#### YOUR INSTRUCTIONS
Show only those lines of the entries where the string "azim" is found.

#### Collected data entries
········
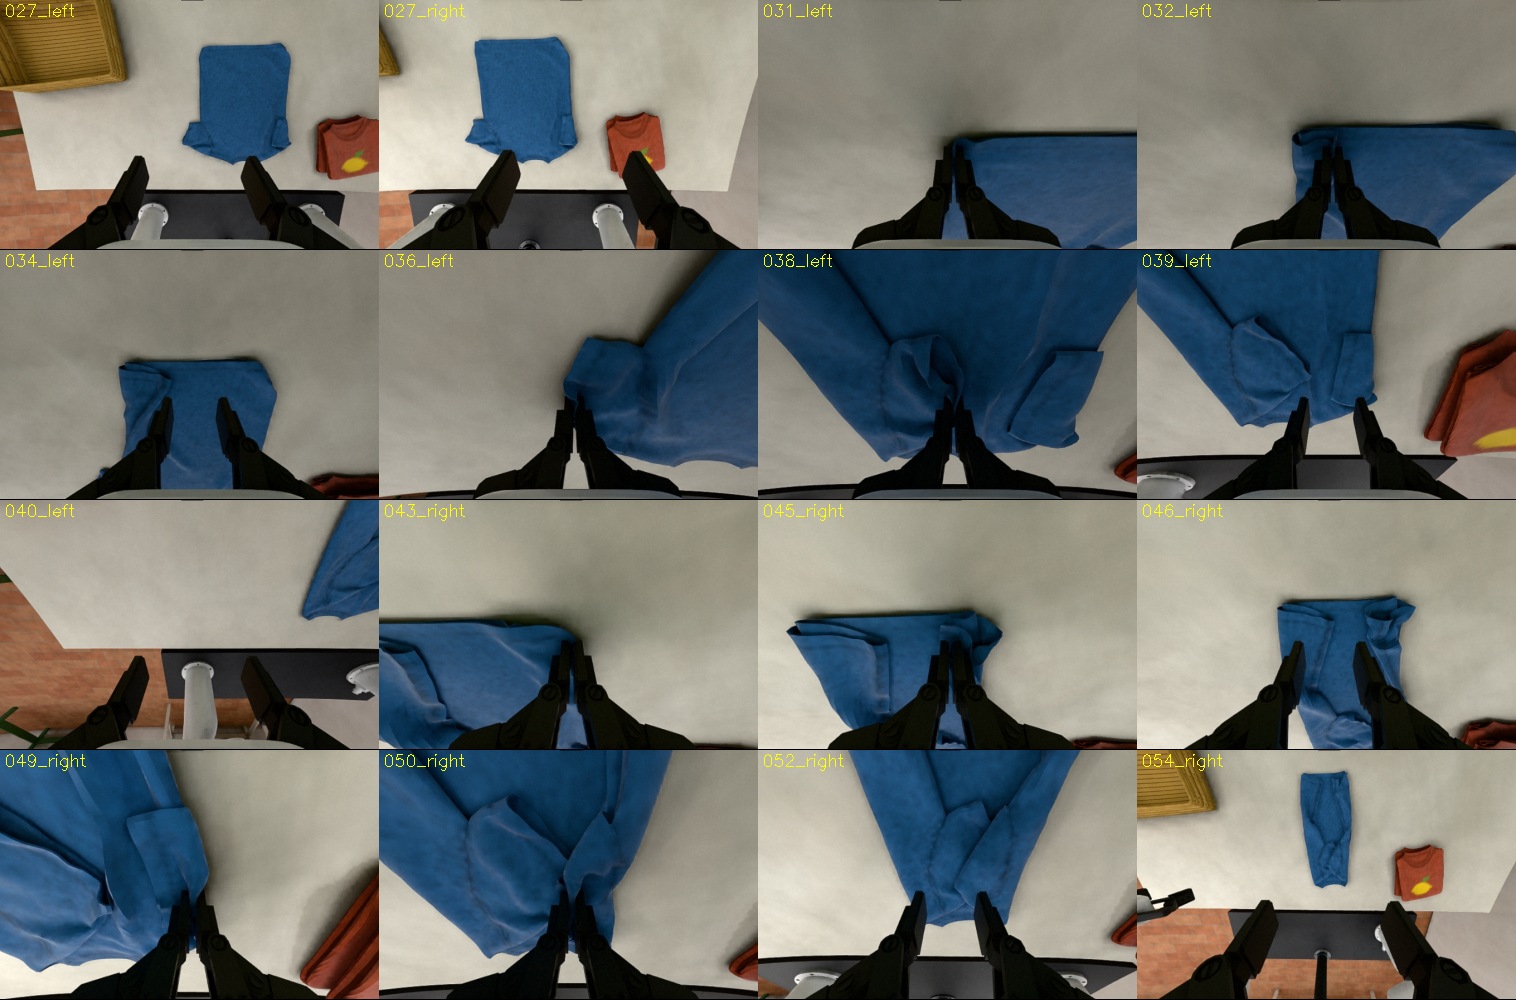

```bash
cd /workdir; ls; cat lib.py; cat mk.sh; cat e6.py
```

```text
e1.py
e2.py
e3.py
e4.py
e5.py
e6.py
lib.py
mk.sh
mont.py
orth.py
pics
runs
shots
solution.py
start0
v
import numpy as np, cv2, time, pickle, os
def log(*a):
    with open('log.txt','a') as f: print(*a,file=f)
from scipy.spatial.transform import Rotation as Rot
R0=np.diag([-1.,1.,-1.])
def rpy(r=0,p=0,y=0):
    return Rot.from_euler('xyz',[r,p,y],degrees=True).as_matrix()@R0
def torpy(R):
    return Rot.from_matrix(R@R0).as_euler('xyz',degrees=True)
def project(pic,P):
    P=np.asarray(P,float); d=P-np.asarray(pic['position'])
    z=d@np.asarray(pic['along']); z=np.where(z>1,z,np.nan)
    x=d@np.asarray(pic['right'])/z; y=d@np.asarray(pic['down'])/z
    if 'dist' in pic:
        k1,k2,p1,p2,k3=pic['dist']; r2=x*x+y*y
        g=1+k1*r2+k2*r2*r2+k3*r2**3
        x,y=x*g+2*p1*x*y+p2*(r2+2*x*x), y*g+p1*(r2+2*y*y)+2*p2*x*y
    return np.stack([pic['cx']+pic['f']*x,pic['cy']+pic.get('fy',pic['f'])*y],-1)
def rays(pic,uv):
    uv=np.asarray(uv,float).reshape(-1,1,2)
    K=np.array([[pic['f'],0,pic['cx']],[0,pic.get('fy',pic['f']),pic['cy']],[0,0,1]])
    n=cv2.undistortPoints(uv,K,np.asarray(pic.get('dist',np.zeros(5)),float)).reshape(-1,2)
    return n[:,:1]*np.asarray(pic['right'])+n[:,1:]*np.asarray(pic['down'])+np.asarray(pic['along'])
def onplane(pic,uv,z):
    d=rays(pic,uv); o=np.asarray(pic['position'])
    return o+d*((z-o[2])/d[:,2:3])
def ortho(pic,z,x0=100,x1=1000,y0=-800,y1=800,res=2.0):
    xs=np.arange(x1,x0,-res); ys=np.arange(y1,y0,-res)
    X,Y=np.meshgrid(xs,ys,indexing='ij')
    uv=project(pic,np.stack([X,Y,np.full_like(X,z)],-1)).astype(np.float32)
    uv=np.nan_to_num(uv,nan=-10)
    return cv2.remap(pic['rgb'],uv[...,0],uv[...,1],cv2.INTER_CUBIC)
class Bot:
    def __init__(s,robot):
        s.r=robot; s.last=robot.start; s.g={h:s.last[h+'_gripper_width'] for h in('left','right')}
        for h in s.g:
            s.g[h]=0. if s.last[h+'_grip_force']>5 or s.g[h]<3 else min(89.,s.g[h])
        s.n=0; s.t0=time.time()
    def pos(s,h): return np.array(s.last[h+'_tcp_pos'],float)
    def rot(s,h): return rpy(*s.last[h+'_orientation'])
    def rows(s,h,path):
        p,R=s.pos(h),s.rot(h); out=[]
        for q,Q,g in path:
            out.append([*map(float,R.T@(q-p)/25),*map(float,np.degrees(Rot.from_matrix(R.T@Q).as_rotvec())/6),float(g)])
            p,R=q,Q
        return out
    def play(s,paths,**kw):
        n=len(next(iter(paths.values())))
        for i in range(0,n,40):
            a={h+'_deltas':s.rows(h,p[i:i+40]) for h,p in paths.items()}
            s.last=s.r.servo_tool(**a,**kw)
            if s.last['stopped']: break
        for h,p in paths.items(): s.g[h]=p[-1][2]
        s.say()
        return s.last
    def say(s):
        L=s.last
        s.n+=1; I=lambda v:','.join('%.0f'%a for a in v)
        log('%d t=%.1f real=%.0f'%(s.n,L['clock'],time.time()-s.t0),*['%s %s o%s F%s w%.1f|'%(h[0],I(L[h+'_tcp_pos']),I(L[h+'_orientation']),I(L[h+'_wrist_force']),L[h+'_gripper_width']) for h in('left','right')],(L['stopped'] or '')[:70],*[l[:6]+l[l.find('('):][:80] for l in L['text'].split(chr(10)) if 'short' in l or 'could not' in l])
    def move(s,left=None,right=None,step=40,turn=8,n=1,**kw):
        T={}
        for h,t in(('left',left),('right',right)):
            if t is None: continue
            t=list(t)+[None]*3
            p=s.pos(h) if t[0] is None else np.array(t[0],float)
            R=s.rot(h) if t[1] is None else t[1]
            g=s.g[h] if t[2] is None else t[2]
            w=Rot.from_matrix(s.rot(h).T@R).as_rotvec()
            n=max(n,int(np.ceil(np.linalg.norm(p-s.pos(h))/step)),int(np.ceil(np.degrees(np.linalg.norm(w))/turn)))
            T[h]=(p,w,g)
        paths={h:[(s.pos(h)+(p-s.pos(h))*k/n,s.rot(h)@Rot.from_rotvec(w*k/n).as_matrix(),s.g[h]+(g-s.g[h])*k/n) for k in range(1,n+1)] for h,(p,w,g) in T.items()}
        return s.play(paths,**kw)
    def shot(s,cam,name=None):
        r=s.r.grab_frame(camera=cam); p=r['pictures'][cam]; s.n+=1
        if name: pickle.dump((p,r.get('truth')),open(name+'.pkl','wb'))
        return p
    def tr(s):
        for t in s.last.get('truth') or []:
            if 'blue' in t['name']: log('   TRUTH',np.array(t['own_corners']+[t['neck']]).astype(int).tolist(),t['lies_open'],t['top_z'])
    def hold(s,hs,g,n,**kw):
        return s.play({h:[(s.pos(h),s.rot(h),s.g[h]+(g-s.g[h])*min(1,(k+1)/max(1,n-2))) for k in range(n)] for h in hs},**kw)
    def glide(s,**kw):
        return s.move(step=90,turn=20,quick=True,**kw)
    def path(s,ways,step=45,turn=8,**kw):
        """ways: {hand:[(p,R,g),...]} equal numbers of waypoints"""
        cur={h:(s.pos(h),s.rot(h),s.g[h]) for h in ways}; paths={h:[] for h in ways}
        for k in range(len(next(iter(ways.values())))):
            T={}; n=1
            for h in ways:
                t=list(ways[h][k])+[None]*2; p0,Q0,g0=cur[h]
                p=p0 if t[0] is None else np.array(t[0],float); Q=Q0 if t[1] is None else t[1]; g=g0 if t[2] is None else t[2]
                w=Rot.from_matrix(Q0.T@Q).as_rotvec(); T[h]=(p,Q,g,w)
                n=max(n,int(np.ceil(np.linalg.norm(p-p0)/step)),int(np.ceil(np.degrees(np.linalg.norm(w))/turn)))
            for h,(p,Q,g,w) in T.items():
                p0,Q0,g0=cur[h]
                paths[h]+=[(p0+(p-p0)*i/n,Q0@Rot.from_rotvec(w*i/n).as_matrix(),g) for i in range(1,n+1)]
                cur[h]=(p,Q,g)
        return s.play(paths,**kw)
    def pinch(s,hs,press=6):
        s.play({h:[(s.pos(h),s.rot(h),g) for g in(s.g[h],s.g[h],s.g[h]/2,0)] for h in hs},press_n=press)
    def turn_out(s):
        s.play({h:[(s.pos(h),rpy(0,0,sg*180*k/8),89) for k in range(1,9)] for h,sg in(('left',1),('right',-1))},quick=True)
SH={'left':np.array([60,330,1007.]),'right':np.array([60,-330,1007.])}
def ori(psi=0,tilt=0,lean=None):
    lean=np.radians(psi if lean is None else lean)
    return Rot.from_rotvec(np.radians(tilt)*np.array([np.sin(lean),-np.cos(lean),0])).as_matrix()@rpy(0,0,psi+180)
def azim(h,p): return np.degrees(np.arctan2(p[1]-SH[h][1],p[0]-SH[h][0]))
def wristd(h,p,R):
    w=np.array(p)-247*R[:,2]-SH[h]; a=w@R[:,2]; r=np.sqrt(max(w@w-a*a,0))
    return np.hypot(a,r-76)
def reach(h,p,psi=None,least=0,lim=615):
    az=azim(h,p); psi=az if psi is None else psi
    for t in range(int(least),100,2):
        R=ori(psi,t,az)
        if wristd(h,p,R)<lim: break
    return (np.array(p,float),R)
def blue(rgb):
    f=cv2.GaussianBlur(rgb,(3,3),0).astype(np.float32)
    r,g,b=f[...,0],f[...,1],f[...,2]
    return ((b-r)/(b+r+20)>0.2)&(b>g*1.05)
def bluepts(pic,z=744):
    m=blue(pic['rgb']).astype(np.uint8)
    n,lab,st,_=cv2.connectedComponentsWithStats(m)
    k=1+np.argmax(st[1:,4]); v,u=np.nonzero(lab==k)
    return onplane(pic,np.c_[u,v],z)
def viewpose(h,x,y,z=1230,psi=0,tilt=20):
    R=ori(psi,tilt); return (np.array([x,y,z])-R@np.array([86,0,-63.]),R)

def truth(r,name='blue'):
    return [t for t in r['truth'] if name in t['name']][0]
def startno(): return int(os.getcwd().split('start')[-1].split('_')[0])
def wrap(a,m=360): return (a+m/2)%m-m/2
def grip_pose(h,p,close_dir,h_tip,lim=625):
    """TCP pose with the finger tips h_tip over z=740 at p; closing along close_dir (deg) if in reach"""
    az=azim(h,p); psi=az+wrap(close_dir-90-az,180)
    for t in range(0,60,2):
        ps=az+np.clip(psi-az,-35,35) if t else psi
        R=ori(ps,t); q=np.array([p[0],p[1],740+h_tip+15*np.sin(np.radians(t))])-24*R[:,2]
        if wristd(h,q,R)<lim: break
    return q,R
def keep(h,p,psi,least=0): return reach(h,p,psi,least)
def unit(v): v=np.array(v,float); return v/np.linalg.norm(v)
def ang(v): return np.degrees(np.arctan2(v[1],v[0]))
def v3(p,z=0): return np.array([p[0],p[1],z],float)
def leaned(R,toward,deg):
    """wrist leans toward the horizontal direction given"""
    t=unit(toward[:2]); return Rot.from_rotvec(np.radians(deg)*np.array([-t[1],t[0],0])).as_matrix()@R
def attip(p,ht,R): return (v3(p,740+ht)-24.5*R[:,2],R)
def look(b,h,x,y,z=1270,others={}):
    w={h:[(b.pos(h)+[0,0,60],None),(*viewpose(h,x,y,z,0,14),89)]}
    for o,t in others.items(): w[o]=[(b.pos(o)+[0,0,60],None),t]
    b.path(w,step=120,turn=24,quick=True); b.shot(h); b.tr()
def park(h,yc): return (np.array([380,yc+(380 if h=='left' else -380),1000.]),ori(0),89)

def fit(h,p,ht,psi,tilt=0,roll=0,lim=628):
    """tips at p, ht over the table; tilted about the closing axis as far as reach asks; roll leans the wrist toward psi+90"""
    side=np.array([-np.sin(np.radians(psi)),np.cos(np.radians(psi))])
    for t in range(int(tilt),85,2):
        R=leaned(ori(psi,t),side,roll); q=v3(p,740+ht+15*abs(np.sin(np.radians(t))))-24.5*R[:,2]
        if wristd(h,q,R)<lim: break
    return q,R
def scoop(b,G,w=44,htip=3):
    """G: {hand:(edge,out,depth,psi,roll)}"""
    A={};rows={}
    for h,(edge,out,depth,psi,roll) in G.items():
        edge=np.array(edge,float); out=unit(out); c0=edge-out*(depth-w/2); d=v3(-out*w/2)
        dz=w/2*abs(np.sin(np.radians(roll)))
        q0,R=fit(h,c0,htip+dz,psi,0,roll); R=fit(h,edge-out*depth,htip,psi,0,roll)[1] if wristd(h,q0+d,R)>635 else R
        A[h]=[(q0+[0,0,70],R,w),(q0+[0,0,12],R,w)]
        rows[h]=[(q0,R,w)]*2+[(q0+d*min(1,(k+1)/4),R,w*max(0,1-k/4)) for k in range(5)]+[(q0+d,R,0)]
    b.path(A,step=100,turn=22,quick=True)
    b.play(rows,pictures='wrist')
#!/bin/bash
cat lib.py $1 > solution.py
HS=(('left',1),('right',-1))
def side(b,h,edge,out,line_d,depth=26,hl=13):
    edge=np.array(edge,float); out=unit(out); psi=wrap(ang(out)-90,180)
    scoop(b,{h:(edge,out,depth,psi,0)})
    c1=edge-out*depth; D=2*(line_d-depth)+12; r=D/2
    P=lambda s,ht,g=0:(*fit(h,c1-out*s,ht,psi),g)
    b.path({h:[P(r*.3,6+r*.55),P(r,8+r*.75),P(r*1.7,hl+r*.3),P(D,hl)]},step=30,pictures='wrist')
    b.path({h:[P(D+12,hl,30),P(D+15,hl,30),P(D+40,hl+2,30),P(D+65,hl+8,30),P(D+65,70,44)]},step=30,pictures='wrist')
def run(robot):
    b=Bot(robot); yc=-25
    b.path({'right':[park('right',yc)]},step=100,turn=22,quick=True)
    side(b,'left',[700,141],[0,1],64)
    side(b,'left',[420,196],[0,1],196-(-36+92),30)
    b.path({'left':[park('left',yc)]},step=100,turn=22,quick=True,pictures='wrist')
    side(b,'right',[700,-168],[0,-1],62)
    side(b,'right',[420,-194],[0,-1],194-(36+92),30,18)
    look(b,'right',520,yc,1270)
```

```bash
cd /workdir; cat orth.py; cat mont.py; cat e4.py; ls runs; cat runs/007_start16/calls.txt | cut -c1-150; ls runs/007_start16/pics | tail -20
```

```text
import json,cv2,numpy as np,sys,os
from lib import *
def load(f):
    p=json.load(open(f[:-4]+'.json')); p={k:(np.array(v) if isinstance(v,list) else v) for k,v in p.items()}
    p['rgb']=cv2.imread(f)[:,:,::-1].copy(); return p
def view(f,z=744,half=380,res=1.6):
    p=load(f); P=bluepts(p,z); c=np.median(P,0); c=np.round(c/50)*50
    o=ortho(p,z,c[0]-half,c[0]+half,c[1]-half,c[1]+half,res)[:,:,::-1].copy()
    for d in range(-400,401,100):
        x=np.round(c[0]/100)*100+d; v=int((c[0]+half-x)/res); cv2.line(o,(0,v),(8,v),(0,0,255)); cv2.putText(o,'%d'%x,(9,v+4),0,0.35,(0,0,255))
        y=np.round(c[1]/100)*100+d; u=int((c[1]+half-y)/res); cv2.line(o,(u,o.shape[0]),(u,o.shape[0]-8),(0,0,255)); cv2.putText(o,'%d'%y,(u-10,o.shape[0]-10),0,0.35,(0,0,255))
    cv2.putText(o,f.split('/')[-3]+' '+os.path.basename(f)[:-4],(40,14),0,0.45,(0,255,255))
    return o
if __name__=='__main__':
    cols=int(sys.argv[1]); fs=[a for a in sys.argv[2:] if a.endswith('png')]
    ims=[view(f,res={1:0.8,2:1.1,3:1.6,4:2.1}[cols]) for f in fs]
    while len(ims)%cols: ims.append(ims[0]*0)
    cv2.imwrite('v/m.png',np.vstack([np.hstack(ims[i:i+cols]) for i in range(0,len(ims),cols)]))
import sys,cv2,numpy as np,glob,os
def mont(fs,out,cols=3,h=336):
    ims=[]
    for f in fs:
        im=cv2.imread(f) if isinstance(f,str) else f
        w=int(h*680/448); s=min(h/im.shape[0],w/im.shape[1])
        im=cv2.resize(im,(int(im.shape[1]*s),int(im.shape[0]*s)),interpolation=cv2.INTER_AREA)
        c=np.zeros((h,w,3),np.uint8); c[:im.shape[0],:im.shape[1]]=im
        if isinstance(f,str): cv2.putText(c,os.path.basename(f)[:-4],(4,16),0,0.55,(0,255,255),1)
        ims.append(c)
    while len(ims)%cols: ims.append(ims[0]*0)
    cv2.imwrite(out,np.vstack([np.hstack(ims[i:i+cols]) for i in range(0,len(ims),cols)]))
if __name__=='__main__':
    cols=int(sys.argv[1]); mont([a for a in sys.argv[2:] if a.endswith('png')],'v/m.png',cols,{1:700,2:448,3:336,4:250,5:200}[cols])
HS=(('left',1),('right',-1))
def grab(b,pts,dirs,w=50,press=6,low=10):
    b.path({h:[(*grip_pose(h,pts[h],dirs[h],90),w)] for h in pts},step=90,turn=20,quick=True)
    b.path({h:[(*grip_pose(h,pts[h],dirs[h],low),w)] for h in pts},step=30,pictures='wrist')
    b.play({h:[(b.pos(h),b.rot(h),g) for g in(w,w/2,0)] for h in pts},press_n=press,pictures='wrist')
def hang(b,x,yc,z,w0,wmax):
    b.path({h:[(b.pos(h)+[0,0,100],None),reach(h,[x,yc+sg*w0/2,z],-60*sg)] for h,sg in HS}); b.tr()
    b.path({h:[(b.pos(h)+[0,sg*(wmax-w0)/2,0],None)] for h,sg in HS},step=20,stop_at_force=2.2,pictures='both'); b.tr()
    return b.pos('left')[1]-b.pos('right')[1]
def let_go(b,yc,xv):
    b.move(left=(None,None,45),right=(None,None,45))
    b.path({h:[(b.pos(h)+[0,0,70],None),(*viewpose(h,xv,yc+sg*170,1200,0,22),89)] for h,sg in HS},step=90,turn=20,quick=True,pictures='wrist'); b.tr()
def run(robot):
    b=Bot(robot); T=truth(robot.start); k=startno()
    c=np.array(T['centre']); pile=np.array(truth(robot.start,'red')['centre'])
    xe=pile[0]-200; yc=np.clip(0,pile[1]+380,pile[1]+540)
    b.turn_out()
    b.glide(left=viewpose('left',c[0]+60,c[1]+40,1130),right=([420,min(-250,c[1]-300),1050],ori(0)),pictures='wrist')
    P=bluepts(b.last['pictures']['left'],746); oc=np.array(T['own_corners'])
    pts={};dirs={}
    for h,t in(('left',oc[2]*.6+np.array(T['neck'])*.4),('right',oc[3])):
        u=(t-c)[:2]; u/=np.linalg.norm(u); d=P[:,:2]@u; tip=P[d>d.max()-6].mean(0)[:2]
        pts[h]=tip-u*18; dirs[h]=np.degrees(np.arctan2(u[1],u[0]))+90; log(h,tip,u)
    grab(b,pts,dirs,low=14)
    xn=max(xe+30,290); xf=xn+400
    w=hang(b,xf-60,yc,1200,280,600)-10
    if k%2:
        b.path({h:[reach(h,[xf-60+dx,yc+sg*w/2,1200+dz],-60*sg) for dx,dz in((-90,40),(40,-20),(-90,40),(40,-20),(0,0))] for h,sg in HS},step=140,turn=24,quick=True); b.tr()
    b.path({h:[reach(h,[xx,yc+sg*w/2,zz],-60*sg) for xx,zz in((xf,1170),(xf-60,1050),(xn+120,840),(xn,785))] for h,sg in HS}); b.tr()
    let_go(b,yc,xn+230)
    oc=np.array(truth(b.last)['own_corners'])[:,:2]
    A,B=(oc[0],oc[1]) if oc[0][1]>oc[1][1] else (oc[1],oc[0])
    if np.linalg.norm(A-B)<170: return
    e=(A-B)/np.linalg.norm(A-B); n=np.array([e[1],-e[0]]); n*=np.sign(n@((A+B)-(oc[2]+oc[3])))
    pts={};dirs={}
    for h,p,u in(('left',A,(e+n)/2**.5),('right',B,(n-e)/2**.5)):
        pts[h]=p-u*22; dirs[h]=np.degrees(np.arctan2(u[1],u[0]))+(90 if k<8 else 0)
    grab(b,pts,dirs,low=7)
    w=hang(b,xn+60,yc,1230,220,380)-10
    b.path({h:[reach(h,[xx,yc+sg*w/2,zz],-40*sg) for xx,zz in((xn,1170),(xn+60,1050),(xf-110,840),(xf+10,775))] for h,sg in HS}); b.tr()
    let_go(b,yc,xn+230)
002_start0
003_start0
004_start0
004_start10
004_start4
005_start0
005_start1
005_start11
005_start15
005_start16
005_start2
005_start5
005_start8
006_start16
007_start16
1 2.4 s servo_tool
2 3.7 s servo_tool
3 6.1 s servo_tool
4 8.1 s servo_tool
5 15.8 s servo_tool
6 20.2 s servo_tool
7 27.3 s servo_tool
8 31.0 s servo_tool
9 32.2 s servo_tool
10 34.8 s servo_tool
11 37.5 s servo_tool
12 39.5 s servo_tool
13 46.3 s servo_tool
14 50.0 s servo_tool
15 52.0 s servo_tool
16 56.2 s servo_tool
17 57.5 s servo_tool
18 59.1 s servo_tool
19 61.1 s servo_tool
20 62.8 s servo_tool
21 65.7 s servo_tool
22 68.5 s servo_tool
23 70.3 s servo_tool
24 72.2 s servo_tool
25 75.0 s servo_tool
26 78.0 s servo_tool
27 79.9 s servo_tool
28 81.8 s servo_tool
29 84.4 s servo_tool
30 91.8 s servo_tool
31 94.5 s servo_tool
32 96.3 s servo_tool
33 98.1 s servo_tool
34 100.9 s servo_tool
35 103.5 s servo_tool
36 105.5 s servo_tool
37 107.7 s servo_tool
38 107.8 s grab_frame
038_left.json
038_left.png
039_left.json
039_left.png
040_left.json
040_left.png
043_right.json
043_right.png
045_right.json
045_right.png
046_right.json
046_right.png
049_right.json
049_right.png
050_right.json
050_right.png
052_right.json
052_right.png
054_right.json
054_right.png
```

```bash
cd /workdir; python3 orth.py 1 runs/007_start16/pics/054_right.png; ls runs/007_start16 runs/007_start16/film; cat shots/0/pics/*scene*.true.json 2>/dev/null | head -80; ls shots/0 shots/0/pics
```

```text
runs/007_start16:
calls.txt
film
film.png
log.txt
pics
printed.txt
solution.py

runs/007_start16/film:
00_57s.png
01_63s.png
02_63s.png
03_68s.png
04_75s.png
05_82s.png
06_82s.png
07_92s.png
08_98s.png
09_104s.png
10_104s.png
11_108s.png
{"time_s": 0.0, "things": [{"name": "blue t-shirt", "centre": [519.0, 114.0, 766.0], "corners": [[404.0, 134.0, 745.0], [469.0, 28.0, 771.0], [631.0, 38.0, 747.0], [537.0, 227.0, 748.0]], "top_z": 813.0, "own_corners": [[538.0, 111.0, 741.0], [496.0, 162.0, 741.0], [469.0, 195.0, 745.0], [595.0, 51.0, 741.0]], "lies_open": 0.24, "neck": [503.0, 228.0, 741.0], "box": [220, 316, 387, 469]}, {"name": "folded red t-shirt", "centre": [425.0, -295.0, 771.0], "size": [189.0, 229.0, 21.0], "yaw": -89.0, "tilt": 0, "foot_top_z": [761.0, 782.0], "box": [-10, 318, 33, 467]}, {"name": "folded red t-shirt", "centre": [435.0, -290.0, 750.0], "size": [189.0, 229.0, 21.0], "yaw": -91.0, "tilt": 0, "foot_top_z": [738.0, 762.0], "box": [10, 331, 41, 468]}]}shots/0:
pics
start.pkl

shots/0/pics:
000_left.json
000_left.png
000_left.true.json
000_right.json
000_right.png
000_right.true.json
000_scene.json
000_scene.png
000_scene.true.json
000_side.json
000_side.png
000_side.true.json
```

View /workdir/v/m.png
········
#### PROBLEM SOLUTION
def azim(h,p): return np.degrees(np.arctan2(p[1]-SH[h][1],p[0]-SH[h][0]))
    az=azim(h,p); psi=az if psi is None else psi
    az=azim(h,p); psi=az+wrap(close_dir-90-az,180)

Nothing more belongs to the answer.